踏切を越えて線路の南側へ。この辺りはGoogle Map覗いてもさっぱり要領を得ないエリアだったので、ちょっとわくわく。(最近はMapでイメージわかない場所にばかり関心がいくようになってしまった...)
びんご!
さっき駅近くで見たのは「地層」だったけど、ここで頭に浮かんできたのは「ジョルジュ・ブラックのコラージュ」。色の渋さかな。
ここは間宮兄弟の栄屋さん。入口は2つだけど、中はひとつづきになってるらしい。
行き止まりの路地かしらん。植込みとその向こうの家。玄関が半分見えて半分隠れてるのがいい。
おそうざい。
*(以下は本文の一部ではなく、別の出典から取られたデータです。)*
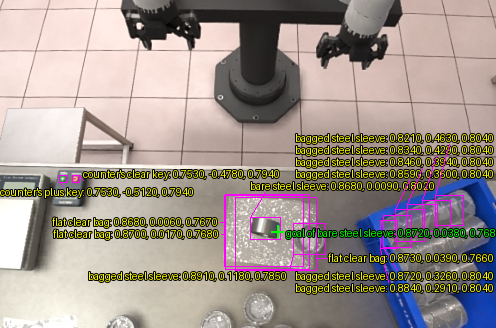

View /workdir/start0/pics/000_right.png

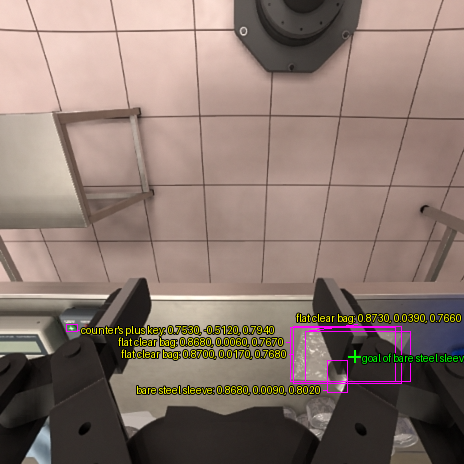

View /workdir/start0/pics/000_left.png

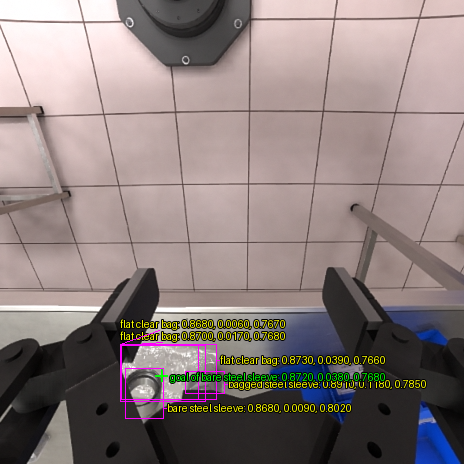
うちの近所にもこういうテイクアウトなつくりのお店があったのを思い出した。団子や心太が食べられて、おでんのお持ち帰りコーナーが端にあって、お風呂屋さんの帰りにちくわぶ買った。そういうぼんやりとした記憶。なんて、連想クイズみたい、記憶にジャブ打ちながら歩いてたら、突然、くらっちゃいました、左フック。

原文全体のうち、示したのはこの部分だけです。